Ich bin mir meiner Verantwortung absolut bewusst! Es darf also davon ausgegangen werden, dass ich allergrössten Wert auf Hygiene und Sicherheit lege! Dafür garantiere ich!


Sämtliche Toys, die anal oder vaginal verwendet werden können, werden von mir nach jedem Gebrauch mit heissem Wasser und Seife gewaschen. Anschliessend wird alles, wirklich alles (Peitschen, Dildos, Lacklaken und und und) mit einem Spezialmittel eingesprüht (Einwirkungsdauer 1/2 Stunde), welches sämtliche Krankheitserreger (wie HIV- und Hepatitisviren, Scheidenpilze oder Darmparasiten) zusätzlich abtötet.


Nadeln sind in unterschiedlicher Dicke und Länge vorhanden, ebenso Alkoholpads zum Desinfizieren von Wunden.

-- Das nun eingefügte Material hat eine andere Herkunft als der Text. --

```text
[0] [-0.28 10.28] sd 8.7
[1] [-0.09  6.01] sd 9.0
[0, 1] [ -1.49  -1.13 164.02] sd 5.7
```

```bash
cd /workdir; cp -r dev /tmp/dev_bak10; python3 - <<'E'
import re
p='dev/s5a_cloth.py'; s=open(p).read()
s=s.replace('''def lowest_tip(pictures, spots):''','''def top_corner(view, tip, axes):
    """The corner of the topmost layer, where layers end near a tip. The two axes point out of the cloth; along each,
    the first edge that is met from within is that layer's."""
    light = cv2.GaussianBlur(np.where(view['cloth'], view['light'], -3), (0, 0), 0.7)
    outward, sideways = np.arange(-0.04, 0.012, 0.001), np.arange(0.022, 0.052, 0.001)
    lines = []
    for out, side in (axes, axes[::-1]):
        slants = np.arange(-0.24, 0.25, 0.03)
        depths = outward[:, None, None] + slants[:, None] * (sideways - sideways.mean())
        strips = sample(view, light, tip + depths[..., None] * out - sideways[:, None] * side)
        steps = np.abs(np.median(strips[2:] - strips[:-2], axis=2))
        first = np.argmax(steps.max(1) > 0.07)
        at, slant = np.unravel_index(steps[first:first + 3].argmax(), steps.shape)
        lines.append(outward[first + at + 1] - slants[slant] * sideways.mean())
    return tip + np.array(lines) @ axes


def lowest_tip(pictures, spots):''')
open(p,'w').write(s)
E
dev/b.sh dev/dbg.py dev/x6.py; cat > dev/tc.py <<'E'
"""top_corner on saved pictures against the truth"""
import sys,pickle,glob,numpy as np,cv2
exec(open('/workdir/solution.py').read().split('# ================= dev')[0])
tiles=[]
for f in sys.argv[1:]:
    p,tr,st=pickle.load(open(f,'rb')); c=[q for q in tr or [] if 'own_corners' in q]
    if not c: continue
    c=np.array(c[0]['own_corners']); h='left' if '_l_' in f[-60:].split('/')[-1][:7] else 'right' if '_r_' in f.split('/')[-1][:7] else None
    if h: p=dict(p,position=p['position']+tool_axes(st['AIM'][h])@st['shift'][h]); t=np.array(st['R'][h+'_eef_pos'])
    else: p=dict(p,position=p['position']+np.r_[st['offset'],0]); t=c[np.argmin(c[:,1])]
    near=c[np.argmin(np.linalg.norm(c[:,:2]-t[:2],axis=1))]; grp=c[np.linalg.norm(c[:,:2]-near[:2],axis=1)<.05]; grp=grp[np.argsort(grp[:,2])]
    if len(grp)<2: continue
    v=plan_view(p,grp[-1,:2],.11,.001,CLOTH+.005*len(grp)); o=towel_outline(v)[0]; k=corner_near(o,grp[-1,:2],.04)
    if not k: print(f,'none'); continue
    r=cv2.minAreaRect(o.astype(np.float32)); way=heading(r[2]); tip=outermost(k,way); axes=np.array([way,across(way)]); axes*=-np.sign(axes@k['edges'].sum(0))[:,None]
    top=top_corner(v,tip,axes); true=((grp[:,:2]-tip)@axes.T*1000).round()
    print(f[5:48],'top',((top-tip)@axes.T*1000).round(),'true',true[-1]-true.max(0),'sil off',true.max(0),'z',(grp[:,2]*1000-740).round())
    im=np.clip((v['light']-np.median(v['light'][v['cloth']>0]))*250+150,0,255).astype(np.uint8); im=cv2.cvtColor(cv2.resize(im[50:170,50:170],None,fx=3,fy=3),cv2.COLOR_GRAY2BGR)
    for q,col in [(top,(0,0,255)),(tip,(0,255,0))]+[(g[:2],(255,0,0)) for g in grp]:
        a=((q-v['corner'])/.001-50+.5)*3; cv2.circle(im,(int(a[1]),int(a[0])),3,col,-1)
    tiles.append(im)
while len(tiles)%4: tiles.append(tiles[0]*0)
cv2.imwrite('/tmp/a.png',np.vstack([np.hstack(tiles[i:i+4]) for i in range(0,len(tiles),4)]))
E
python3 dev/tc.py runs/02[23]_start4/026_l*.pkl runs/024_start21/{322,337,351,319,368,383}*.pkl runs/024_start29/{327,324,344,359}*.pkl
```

Sämtliche Nadeln sind Einwegprodukte und sind nach Gebrauch in einen speziellen Behälter zu werfen. Diese werden von mir fachgerecht entsorgt.


Selbstverständlich wird auch die Toilette und der Fussboden nach jedem Gebrauch des Darkrooms mit entsprechenden Mitteln gereinigt. Dass Hand- und Waschtücher sowie die Bettwäsche nach jedem Gebrauch gewechselt werden, versteht sich von selbst! Sämtliche Wäsche wird mit handelsüblichen Waschmitteln gewaschen und mit Spezialtaps desinfiziert!


Was für Gesundheitsvorkehrungen von Seiten des Darkroom-Benützers möglich sind, beschreibt die Deutsche Aids-Hilfe wie folgt:
Dieser Text ist eigentlich ein Informationstext für Prostituierte. Ich finde allerdings, dass er nicht nur dieser Arbeitsgruppe vorbehalten sein sollte, denn sämtliche Regeln gelten natürlich auch für Swinger, Partnertausch, One-Night-Stands und BDSM-Spiele mit mehr oder weniger unbekannten Partnern!

Küssen
Eine Übertragung des HIV beim Küssen wurde bisher nicht nachgewiesen. Liebesbisse sollten vermieden werden, ebenso Verletzungen durch zu heftiges Saugen und Beissen an den Brustwarzen.

Vorspiel ("Fingerln")
Verletzungen durch die Fingernägel der Gäste sollten ausgeschlossen werden.

Wichsen (Russische Massage)
Sperma sollte nicht auf der Haut verrieben werden, denn durch kleinste, nicht sichtbare Verletzungen an der Haut könnten Viren in den Körper gelangen. Bei frischen Verletzungen oder Wunden sollten entweder Handschuhe oder ein Präservativ verwendet werden, da sonst eventuell Sperma und damit Viren über diese Verletzungen in die Blutbahn gelangen könnten.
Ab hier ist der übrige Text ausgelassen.